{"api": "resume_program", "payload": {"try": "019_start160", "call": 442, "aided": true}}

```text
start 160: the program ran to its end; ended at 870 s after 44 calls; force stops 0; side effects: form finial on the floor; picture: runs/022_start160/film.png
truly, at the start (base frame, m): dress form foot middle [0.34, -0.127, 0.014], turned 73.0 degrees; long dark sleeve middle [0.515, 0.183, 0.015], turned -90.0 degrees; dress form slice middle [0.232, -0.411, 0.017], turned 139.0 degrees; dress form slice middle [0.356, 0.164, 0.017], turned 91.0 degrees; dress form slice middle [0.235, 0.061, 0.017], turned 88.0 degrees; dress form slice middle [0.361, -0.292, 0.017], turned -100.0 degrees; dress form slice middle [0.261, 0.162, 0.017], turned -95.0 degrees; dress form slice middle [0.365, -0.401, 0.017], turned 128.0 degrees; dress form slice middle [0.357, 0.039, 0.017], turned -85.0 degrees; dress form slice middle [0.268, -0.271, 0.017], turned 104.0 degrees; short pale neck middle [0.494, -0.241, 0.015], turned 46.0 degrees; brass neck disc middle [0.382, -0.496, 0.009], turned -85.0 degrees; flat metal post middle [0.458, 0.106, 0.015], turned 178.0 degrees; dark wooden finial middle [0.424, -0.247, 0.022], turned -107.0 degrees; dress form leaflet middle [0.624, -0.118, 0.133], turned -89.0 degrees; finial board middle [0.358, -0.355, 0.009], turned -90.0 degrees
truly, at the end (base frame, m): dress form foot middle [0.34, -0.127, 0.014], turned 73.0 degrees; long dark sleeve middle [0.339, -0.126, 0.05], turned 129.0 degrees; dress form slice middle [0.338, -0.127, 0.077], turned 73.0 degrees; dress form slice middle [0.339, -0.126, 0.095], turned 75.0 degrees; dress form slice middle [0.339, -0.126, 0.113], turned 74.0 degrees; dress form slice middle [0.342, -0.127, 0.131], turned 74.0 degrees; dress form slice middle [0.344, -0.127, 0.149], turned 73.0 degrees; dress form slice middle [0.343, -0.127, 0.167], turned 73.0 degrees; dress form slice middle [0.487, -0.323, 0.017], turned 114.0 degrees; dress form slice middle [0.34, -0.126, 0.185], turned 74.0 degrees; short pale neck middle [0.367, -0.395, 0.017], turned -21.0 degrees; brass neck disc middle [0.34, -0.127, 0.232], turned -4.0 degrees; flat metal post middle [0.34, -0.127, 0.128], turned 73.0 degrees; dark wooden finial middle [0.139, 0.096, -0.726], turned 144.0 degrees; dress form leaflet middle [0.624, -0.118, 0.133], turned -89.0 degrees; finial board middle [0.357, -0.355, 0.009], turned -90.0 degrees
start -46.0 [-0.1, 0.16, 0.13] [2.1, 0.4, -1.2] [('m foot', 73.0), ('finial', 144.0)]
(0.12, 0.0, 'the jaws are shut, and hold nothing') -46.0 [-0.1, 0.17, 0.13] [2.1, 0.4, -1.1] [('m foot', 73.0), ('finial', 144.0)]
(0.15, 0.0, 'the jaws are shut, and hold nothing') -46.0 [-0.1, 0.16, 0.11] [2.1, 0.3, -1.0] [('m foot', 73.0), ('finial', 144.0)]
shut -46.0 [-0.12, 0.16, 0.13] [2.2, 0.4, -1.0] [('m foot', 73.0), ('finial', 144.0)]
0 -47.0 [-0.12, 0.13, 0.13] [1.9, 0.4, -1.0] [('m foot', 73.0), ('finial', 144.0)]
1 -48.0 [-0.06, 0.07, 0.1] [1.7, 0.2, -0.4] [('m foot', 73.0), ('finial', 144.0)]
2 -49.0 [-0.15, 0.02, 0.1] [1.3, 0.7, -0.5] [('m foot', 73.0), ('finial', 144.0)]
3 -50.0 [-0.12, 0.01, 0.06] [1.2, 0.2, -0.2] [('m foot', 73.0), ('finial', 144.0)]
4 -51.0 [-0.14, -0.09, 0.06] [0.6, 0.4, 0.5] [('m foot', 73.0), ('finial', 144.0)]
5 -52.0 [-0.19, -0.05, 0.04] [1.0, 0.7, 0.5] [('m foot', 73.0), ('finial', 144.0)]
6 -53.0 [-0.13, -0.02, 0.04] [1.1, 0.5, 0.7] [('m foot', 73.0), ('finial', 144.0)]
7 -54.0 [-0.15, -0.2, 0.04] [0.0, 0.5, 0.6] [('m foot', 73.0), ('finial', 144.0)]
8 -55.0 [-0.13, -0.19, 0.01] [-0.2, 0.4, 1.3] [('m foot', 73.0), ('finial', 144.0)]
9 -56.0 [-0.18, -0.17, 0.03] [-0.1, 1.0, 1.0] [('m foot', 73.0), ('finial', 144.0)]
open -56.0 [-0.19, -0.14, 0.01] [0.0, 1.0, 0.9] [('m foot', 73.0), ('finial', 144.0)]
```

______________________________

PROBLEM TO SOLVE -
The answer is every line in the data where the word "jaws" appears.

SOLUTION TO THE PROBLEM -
(0.12, 0.0, 'the jaws are shut, and hold nothing') -46.0 [-0.1, 0.17, 0.13] [2.1, 0.4, -1.1] [('m foot', 73.0), ('finial', 144.0)]
(0.15, 0.0, 'the jaws are shut, and hold nothing') -46.0 [-0.1, 0.16, 0.11] [2.1, 0.3, -1.0] [('m foot', 73.0), ('finial', 144.0)]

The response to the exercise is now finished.